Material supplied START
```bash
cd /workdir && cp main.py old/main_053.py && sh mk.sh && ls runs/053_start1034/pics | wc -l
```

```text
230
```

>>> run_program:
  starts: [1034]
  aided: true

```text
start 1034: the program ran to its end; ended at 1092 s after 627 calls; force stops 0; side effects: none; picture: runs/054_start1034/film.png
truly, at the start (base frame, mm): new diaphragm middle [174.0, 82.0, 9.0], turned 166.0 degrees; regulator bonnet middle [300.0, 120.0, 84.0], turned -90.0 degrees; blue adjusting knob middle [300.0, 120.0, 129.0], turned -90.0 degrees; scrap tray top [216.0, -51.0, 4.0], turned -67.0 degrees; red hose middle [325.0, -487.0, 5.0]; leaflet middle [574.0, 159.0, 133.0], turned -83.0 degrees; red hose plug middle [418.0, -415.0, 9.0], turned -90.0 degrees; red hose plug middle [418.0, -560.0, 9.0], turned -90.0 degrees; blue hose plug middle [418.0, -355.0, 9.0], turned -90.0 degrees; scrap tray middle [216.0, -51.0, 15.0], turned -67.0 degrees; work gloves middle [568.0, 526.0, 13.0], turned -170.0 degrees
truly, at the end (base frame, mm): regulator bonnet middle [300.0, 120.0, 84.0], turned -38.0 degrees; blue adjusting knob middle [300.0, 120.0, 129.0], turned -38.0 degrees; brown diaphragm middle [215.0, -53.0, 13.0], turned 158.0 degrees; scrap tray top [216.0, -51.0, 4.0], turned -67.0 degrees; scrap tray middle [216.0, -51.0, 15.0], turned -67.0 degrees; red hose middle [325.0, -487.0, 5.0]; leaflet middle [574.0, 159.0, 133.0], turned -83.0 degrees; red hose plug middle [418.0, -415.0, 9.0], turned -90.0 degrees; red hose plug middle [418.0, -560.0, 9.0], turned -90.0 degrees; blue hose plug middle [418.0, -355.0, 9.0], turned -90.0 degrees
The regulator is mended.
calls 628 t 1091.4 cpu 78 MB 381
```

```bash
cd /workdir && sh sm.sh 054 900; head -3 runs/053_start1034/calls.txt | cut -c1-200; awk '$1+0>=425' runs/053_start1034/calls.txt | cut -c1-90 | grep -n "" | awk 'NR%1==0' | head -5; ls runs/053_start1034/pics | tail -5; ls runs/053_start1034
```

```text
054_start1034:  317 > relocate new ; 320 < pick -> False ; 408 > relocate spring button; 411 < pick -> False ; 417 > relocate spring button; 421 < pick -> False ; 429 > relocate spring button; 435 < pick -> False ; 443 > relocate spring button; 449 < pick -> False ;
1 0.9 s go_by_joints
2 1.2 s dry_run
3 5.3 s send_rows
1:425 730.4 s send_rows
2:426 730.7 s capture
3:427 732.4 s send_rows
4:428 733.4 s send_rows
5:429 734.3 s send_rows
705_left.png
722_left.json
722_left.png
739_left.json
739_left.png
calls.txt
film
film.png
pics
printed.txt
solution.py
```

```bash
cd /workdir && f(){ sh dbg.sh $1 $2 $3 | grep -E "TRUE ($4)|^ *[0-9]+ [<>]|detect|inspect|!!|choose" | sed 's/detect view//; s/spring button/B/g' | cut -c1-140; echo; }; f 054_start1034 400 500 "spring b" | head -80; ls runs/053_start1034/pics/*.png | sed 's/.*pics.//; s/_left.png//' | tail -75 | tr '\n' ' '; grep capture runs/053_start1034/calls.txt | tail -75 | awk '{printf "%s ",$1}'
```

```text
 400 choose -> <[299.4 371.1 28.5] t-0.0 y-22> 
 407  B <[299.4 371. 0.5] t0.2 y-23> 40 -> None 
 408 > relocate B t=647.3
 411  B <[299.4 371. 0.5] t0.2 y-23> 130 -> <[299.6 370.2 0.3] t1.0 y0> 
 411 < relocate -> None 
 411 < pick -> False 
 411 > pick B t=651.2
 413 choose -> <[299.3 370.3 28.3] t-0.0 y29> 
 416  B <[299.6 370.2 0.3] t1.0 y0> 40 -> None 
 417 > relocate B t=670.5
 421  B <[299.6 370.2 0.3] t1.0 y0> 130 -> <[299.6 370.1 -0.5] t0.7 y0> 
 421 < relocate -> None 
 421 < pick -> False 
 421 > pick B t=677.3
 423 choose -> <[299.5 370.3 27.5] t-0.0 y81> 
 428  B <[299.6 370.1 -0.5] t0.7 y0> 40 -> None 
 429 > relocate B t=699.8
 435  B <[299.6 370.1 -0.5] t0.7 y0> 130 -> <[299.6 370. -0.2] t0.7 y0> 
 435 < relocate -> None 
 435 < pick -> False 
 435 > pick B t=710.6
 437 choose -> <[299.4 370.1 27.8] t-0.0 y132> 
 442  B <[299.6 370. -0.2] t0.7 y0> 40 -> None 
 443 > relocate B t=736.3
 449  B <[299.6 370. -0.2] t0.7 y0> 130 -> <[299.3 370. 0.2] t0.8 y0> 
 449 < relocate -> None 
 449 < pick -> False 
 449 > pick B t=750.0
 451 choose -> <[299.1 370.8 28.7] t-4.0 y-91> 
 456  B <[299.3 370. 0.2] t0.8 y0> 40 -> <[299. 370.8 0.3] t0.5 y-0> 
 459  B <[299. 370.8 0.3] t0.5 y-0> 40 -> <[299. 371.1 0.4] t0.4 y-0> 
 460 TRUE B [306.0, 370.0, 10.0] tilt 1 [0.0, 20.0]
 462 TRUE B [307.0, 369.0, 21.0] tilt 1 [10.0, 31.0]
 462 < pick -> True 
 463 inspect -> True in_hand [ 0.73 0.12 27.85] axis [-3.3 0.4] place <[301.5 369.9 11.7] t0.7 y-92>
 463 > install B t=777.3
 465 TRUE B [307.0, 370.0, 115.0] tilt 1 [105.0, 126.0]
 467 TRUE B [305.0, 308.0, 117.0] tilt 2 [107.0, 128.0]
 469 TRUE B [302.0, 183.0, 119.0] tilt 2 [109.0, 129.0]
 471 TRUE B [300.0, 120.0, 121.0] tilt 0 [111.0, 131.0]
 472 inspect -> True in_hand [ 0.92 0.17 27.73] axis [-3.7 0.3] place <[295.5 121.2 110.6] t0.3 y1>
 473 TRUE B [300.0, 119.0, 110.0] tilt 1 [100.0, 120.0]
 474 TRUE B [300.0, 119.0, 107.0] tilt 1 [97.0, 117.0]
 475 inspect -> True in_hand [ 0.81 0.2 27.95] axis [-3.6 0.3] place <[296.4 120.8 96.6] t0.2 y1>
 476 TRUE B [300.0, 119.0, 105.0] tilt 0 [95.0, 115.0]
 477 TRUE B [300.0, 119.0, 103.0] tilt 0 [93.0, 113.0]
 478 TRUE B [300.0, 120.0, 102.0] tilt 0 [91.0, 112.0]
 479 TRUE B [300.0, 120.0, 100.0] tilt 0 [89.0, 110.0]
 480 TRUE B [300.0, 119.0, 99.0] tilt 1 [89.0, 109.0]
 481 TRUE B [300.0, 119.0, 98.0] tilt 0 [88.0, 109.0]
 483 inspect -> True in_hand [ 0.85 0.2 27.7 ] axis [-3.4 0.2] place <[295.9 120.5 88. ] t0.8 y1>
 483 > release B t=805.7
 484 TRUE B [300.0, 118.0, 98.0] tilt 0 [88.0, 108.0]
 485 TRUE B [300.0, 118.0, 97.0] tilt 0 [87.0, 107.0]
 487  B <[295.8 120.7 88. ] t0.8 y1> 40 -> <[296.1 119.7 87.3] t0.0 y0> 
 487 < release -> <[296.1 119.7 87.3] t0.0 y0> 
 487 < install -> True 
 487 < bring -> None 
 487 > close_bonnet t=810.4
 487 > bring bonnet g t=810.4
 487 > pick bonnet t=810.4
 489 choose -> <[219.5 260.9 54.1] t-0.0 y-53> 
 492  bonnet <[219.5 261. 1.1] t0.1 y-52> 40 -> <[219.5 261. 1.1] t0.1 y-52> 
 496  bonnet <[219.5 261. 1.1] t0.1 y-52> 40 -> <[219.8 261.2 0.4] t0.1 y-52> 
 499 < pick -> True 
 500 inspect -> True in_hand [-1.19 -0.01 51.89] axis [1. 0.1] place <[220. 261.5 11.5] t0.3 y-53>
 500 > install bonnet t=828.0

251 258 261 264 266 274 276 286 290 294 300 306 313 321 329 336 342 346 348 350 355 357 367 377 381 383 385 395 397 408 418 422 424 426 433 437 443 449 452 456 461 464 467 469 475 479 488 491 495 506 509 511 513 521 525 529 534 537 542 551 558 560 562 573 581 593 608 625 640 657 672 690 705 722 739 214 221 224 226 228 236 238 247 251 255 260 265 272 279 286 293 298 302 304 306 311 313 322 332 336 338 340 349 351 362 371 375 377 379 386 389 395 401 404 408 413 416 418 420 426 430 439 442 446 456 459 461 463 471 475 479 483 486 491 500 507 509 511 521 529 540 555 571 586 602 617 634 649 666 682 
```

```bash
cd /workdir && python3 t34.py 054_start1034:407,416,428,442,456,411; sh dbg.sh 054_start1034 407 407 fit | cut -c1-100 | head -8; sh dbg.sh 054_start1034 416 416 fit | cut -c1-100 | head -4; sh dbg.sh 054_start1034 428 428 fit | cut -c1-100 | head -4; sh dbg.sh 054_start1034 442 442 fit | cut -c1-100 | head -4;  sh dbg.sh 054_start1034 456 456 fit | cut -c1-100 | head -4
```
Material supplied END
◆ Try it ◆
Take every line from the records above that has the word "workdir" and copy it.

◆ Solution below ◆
cd /workdir && cp main.py old/main_053.py && sh mk.sh && ls runs/053_start1034/pics | wc -l
cd /workdir && sh sm.sh 054 900; head -3 runs/053_start1034/calls.txt | cut -c1-200; awk '$1+0>=425' runs/053_start1034/calls.txt | cut -c1-90 | grep -n "" | awk 'NR%1==0' | head -5; ls runs/053_start1034/pics | tail -5; ls runs/053_start1034
cd /workdir && f(){ sh dbg.sh $1 $2 $3 | grep -E "TRUE ($4)|^ *[0-9]+ [<>]|detect|inspect|!!|choose" | sed 's/detect view//; s/spring button/B/g' | cut -c1-140; echo; }; f 054_start1034 400 500 "spring b" | head -80; ls runs/053_start1034/pics/*.png | sed 's/.*pics.//; s/_left.png//' | tail -75 | tr '\n' ' '; grep capture runs/053_start1034/calls.txt | tail -75 | awk '{printf "%s ",$1}'
cd /workdir && python3 t34.py 054_start1034:407,416,428,442,456,411; sh dbg.sh 054_start1034 407 407 fit | cut -c1-100 | head -8; sh dbg.sh 054_start1034 416 416 fit | cut -c1-100 | head -4; sh dbg.sh 054_start1034 428 428 fit | cut -c1-100 | head -4; sh dbg.sh 054_start1034 442 442 fit | cut -c1-100 | head -4;  sh dbg.sh 054_start1034 456 456 fit | cut -c1-100 | head -4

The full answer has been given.